Dank eines privaten Financiers konnte mit dem Neubau einer großen Kirche begonnen werden, die 1907 fast zeitgleich zum 25. Jubiläum von St. Johannis geweiht wurde. Erst 1947 wurde St. Andreas zur eigenständigen Kirchengemeinde. In dieser Zeit, bis die Kirche nach ihrer Zerstörung wieder instandbesetzt wurde, wurden Gottesdienste, Hochzeiten und andere Feierlichkeiten wieder in der Kapelle abgehalten. In unserer Küche, die jetzt im Sommer neu eingerichtet wird, setze ich den Kaffee mittlerweile doch mal mit einem anderen Bewusstsein auf …

Nun, 121 Jahre später, ist durch die Corona-Pandemie wieder ein Andachtsraum entstanden, außerhalb des Kirchbaums und doch in der Kirche.
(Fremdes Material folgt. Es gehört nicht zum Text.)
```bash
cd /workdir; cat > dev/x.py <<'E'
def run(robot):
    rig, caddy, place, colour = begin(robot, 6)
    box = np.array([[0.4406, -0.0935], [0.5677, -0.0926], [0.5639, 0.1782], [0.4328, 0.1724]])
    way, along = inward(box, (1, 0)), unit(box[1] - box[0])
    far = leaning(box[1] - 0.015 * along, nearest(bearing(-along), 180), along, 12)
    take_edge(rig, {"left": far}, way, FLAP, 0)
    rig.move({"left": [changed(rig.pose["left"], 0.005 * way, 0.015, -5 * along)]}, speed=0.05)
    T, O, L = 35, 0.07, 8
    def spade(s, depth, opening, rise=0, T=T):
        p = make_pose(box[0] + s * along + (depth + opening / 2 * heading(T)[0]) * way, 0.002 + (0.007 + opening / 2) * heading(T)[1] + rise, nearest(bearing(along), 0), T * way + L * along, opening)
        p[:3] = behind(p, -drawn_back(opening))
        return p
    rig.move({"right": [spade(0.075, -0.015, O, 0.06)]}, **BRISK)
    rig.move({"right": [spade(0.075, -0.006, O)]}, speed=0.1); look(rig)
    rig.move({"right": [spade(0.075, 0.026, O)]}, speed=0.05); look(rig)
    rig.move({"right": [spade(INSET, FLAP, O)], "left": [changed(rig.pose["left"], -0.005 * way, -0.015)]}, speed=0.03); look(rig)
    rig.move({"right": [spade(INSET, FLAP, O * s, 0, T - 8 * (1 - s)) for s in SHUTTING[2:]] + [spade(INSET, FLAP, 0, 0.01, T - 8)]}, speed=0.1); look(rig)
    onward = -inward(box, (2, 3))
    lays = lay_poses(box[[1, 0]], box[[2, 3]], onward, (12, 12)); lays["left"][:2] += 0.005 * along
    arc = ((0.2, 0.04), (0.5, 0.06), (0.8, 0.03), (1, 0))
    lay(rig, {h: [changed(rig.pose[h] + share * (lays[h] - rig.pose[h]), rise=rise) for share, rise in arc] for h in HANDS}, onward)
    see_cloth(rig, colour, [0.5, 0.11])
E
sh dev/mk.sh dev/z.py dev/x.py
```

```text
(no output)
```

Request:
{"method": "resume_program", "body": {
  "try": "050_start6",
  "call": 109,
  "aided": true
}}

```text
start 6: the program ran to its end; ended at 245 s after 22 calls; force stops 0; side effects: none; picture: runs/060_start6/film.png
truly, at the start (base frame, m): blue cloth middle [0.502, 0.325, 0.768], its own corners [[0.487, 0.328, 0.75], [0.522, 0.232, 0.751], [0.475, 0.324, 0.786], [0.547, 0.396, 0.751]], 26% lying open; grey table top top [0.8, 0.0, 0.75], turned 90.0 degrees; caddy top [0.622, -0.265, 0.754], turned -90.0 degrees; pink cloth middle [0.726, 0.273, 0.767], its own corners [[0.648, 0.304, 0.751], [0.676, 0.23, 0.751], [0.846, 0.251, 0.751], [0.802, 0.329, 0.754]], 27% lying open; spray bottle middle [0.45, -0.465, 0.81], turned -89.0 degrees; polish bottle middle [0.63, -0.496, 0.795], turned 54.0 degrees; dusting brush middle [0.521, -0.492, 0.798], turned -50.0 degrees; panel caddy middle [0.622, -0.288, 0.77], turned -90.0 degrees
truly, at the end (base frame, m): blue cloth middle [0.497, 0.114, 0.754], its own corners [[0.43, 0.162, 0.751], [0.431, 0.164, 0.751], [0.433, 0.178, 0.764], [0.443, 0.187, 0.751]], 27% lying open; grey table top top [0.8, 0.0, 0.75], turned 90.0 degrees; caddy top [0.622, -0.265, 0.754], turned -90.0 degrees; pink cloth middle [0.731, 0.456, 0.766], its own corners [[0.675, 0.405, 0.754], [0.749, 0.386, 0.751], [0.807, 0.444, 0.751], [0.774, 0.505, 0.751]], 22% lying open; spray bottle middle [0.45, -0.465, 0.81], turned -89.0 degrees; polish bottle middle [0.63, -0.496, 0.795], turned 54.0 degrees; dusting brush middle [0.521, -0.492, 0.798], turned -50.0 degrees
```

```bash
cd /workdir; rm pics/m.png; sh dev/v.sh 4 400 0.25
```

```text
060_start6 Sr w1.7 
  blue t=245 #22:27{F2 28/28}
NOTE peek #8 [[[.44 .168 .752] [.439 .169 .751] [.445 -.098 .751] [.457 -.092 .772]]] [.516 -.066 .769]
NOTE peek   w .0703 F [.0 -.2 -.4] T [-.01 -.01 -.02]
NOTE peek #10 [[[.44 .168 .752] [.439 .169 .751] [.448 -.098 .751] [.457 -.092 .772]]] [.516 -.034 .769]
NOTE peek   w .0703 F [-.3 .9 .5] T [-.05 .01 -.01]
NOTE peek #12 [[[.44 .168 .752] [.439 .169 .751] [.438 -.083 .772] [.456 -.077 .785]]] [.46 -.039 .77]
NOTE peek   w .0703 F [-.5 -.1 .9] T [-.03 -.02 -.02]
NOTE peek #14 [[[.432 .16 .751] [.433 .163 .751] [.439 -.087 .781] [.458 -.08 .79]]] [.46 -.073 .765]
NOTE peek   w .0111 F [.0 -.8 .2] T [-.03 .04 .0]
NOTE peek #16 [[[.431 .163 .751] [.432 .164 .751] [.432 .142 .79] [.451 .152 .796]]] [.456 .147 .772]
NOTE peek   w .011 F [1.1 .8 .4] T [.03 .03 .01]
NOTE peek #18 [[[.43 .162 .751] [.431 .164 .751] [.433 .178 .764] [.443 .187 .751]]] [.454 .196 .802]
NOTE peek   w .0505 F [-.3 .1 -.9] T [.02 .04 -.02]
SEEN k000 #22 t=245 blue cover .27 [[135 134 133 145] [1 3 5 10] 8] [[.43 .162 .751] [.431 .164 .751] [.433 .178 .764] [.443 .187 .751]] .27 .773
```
Er wird eine weniger improvisierte Ausstattung erhalten und fester Bestandteil von St. Andreas bleiben. Vielleicht entwickelt er sich sogar zur Votivkapelle, zum Gedenkort für diese für uns alle spezielle Zeit, was auch immer noch aus dieser wird oder auch nicht.

Wie stets, wenn es um die Historie von St. Andreas geht: herzlichen Dank an Dr. Derek Vinyard und alle anderen, die an der Festschrift 2007 zum 100-jährigen Jubiläum der Kirchweihe mitgewirkt haben.